We disagree and hold that plaintiff has not in effect denied the aforesaid averment of defendant. Rule 8(b) affords no shelter to plaintiff, in view of the facts presented in Rovico's answer and counterclaim. In Harvey Aluminum (Incorporated) v. N.L.R.B., 9 Cir., 335 F.2d 749 (1964), at 758, the court referred to rule 8(b) and said:


"Under comparable provisions of the Federal Rules of Civil Procedure, an answer asserting want of knowledge sufficient to form a belief as to the truth of facts alleged in a complaint does not serve as a denial if the assertion of ignorance is obviously sham. In such circumstances the facts alleged in the complaint stand admitted."


Furthermore defendant contends that inasmuch as it also additionally appears by the affidavit of Robert Vinci, filed in this case, that the value of the licensed part (one-half) of the machine is only half the value of the whole machine, the royalty imposed is approximately 24% of the manufacturer's selling price of the licensed half of the machine. This factual statement has not been denied by plaintiff.


The record before us shows that the license agreements in effect require plaintiff's licensees to fix a minimum selling price far above the price which they would otherwise charge and that the royalty policy of plaintiff is in violation of the antitrust laws of the United States, being exorbitant and oppressive.


In the case at bar the district court indicated that it was aware of the possibility of an antitrust violation in this case, when it said:


"* * * While the royalty charges of 6 per cent of the retail price may in fact influence the minimum price of these machines, it must be noted that this is the same royalty charged by the prior owner of the patent, and held proper by the Seventh Circuit in the Copease [supra] litigation. We cannot say today, four years later, that such a charge is unlawful."


However, we did not make any such holding in the Copease case.


We hold that the district court record now before us reveals a violation of the antitrust laws and requires the denial of such injunctive relief as was granted by that court.

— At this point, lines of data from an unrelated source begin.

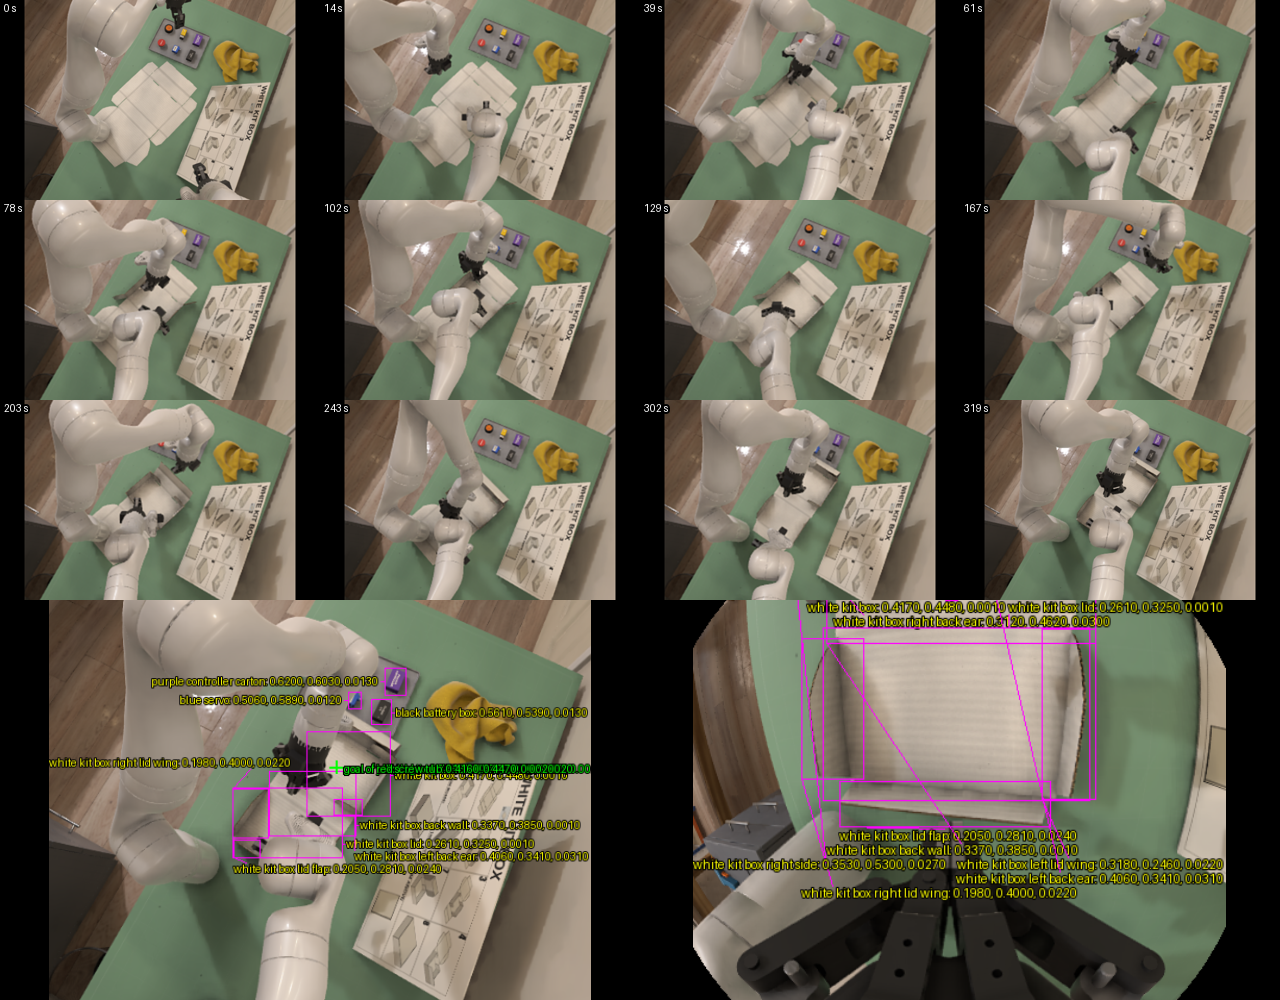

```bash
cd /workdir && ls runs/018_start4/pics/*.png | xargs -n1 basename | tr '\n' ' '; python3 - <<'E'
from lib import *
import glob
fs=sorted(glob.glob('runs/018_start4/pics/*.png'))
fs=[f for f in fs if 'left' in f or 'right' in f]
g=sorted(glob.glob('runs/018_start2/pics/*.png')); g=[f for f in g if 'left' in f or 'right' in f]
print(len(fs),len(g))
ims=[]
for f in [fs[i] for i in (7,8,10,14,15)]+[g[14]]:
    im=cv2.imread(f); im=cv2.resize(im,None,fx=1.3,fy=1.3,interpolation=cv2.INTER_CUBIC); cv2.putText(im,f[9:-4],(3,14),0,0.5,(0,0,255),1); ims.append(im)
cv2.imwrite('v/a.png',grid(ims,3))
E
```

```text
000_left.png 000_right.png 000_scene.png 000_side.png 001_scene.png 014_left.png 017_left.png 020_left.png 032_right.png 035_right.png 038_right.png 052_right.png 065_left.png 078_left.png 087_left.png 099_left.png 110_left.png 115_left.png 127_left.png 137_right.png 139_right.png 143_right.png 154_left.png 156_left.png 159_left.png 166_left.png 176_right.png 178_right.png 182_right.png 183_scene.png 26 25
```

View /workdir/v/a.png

In Mercoid Corp. v. Mid-Continent Co., 320 U.S. 661, at 667, 64 S.Ct. 268, 272, 88 L.Ed. 376 (1944), the court said:


"* * * The patent is employed to protect the market for a device on which no patent has been granted. But for the patent such restraint on trade would plainly run afoul of the anti-trust laws. * * *"

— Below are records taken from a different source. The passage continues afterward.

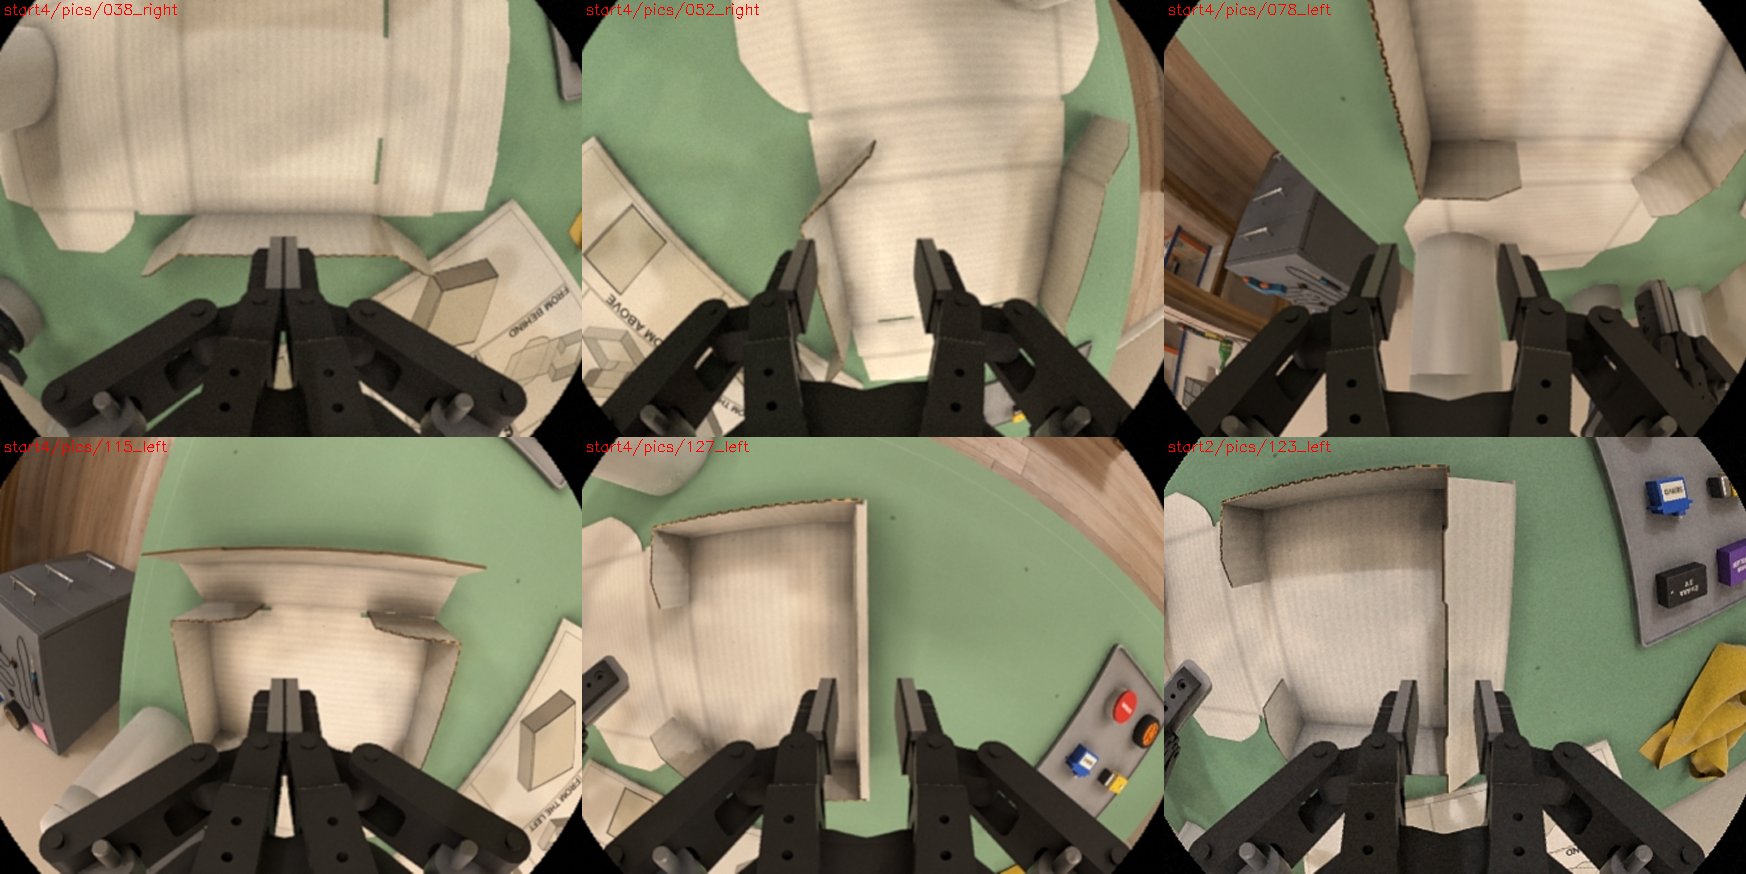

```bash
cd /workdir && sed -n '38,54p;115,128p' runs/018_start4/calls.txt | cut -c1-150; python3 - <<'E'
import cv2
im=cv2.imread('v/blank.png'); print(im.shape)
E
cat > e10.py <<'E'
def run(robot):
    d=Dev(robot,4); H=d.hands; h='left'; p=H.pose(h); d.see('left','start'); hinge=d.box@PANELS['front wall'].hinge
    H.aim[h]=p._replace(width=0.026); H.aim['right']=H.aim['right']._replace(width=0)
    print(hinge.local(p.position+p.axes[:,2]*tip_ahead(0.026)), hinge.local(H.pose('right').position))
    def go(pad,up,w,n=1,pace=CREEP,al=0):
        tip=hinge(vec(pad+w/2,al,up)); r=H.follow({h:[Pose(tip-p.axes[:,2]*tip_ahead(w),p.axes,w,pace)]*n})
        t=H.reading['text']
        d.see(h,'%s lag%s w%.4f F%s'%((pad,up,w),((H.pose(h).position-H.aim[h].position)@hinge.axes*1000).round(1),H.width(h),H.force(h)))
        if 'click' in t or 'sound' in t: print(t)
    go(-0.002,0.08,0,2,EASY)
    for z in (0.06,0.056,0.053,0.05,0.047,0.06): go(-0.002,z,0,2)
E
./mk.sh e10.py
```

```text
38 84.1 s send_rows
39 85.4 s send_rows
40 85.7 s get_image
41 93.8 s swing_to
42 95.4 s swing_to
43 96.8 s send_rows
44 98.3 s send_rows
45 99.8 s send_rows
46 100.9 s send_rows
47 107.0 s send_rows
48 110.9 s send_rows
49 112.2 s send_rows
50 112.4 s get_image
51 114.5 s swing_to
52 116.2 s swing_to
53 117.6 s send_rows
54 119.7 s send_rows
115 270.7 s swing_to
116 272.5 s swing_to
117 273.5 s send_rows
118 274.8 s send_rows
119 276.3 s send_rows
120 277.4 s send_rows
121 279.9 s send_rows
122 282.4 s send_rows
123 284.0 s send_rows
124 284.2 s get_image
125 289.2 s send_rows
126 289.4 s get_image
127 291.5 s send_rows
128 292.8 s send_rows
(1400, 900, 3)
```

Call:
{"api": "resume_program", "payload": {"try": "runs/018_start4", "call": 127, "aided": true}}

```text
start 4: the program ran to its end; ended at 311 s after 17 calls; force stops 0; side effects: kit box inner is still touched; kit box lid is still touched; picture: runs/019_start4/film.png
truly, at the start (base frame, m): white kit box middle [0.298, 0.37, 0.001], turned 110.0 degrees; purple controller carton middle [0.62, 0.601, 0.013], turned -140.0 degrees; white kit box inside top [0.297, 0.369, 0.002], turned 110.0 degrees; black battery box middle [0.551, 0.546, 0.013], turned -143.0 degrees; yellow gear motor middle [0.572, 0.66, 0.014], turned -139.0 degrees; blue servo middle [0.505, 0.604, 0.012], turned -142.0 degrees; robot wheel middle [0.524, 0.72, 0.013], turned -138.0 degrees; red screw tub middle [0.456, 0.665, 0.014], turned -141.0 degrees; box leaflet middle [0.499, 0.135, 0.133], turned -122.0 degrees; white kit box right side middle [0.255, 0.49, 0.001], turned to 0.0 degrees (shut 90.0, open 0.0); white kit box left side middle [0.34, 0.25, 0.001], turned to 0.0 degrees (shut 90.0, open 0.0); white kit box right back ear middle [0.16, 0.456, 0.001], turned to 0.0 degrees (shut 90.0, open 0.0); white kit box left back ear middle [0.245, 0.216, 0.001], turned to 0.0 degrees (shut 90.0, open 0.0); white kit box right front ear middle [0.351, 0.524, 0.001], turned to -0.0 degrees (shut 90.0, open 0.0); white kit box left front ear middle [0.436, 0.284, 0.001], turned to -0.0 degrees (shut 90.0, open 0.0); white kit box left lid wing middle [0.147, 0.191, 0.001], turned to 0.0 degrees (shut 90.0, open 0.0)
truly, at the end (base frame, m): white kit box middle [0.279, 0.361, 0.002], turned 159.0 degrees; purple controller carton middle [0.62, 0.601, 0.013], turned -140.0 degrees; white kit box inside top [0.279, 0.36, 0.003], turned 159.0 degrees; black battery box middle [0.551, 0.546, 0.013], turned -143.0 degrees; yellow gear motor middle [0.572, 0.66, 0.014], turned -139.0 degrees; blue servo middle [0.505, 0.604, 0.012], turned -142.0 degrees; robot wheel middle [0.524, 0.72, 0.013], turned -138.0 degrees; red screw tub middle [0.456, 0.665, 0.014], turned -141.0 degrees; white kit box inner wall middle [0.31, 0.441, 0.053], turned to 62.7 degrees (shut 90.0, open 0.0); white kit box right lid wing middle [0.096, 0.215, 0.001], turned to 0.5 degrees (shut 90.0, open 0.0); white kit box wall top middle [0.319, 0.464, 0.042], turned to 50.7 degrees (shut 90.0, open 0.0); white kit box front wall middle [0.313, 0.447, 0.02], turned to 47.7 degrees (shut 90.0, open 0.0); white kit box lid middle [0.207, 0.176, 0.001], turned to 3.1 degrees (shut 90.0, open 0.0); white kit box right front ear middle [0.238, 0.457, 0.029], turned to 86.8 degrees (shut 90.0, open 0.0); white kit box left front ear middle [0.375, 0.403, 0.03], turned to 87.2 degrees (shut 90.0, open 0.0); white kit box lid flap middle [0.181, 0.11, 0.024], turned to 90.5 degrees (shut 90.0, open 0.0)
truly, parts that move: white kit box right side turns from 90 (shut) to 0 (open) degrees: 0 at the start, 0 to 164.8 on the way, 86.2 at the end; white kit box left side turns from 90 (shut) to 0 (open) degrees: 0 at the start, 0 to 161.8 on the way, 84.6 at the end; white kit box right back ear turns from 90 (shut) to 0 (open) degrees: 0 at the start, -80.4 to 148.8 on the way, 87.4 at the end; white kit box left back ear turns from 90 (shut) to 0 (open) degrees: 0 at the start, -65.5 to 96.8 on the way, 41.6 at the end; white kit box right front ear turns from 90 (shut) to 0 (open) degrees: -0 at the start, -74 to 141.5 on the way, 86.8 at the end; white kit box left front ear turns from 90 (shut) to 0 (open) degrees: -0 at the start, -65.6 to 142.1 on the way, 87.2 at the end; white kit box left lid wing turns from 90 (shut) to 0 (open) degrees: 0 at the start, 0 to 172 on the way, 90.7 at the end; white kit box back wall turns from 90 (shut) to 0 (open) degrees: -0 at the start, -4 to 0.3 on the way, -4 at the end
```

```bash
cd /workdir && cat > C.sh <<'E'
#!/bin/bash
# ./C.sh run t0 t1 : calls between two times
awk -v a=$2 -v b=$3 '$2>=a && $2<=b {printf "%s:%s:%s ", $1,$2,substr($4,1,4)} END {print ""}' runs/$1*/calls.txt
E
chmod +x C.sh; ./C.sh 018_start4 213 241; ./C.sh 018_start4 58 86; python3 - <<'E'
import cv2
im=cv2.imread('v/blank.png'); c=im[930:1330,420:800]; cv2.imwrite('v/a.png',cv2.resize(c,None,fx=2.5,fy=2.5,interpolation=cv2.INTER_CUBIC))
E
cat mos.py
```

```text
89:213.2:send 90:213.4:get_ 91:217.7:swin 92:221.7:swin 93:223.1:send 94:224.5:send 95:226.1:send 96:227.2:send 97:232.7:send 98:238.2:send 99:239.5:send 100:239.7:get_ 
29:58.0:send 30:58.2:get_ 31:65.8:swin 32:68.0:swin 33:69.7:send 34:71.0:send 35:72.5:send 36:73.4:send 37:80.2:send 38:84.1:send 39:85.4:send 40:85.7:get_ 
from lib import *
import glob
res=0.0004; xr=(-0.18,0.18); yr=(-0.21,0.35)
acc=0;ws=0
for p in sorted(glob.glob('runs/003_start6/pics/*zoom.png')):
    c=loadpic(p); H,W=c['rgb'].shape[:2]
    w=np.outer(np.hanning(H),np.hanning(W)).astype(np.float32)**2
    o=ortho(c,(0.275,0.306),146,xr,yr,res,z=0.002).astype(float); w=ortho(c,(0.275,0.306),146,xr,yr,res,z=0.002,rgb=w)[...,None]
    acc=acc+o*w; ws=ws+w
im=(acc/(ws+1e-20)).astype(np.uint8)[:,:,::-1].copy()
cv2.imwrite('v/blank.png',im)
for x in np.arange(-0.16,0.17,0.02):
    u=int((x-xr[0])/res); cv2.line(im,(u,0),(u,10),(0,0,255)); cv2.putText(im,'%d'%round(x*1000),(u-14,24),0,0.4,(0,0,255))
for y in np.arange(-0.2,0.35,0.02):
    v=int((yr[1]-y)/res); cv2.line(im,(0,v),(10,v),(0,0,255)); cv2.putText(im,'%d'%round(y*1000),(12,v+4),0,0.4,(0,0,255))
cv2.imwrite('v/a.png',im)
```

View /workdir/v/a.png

and at 669, 64 S.Ct. at 273, the court further said:


"* * * It is sufficient to say that in whatever posture the issue may be tendered courts of equity will withhold relief where the patentee and those claiming under him are using the patent privilege contrary to the public interest. Morton Salt Co. v. G. S. Suppiger Co., supra, [314 U.S. 488], p. 492 [62 S.Ct. 402, at page 405, 86 L.Ed. 363]."

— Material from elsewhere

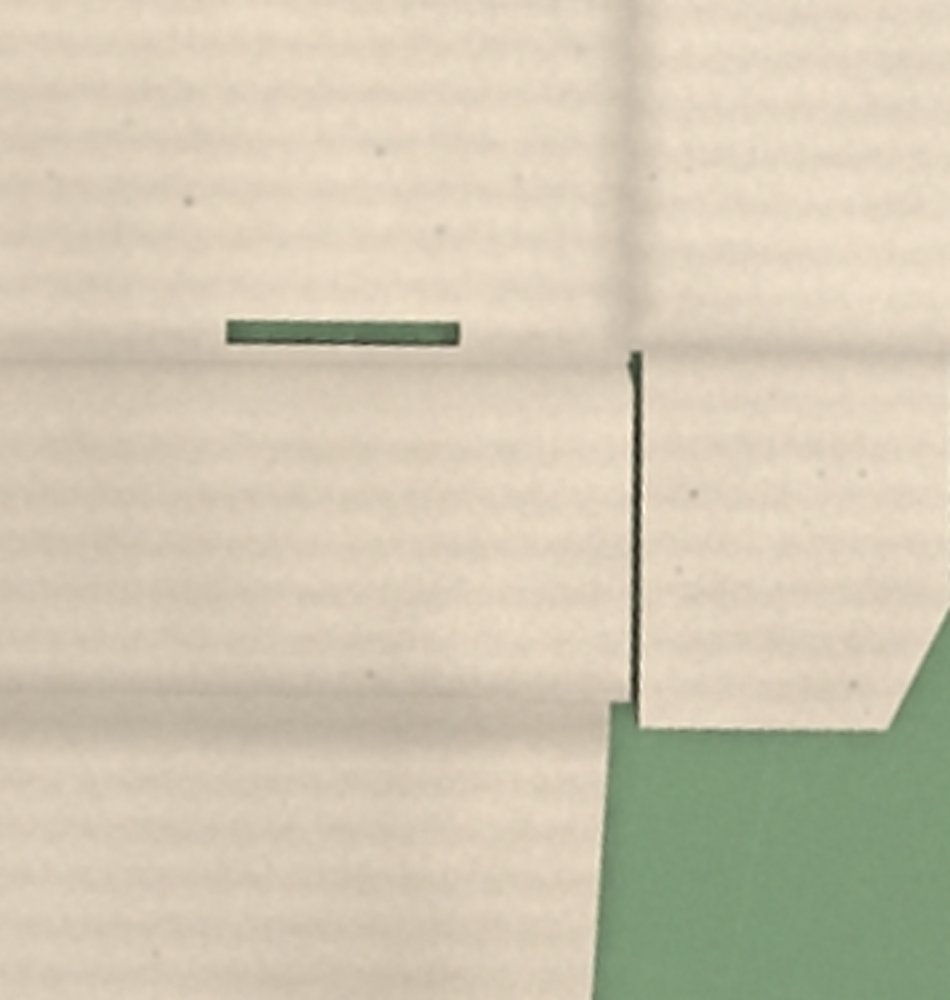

In Mercoid, the Supreme Court discussed the applicable principles fully, saying at 670, 64 S.Ct. at 273:


"* * * And the determination of that policy is not `at the mercy' of the parties (id., [Beasley v. Texas & Pac. Ry. Co., 191 U.S. 492, 497, p. 498, 24 S.Ct. 164, 48 L.Ed. 274]) nor dependent on the usual rules governing the settlement of private litigation. `Courts of equity may, and frequently do, go much farther both to give and withhold relief in furtherance of the public interest than they are accustomed to go when only private interests are involved.' Virginian Ry. Co. v. System Federation, No. 40, 300 U.S. 515, 552, [57 S.Ct. 592, 601, 81 L.Ed. 789]. `Where an important public interest would be prejudiced,' the reasons for denying injunctive relief `may be compelling.' City of Harrisonville v. Dickey Clay Co., 289 U.S. 334, 338, [53 S.Ct. 602, 603, 77 L.Ed. 1208]. And see United States v. Morgan, 307 U.S. 183, 194, [59 S.Ct. 795, 801, 83 L.Ed. 1211]. That is the principle which has led this Court in the past to withhold aid from a patentee in suits for either direct or indirect infringement where the patent was being misused. Morton Salt Co. v. G. S. Suppiger Co., supra, [314 U.S., p. 492, 62 S.Ct. p. 405, 86 L.Ed. 363]. * * *"


In Brulotte v. Thys Co., 379 U.S. 29, at page 33, 85 S.Ct. 176, at page 179, 13 L.Ed.2d 99 (1964), the court, while recognizing the leverage of a patent monopoly as a means of exacting royalties said:


"* * * But to use that leverage to project those royalty payments beyond the life of the patent is analogous to an effort to enlarge the monopoly of the patent by tieing the sale or use of the patented article to the purchase or use of unpatented ones. * * *"


In the district court, in opposition to the motion for preliminary injunction, defendant submitted matter, which plaintiff herein had filed in the United States District Court for the Southern District of New York, as a part of its brief in Copease Manufacturing Co. and Apeco v. Cormac Photocopy Corp. and Anken, 242 F.Supp. 993, which reveals that defendants in several New York cases brought by the present plaintiff herein, had paid substantial damages to plaintiff for infringement of the Eisbein patent, equal or substantially equal to 6% of the retail selling price of the accumulated photo-copying machines sold by said defendants prior to the date of settlement and the filing of consent decrees.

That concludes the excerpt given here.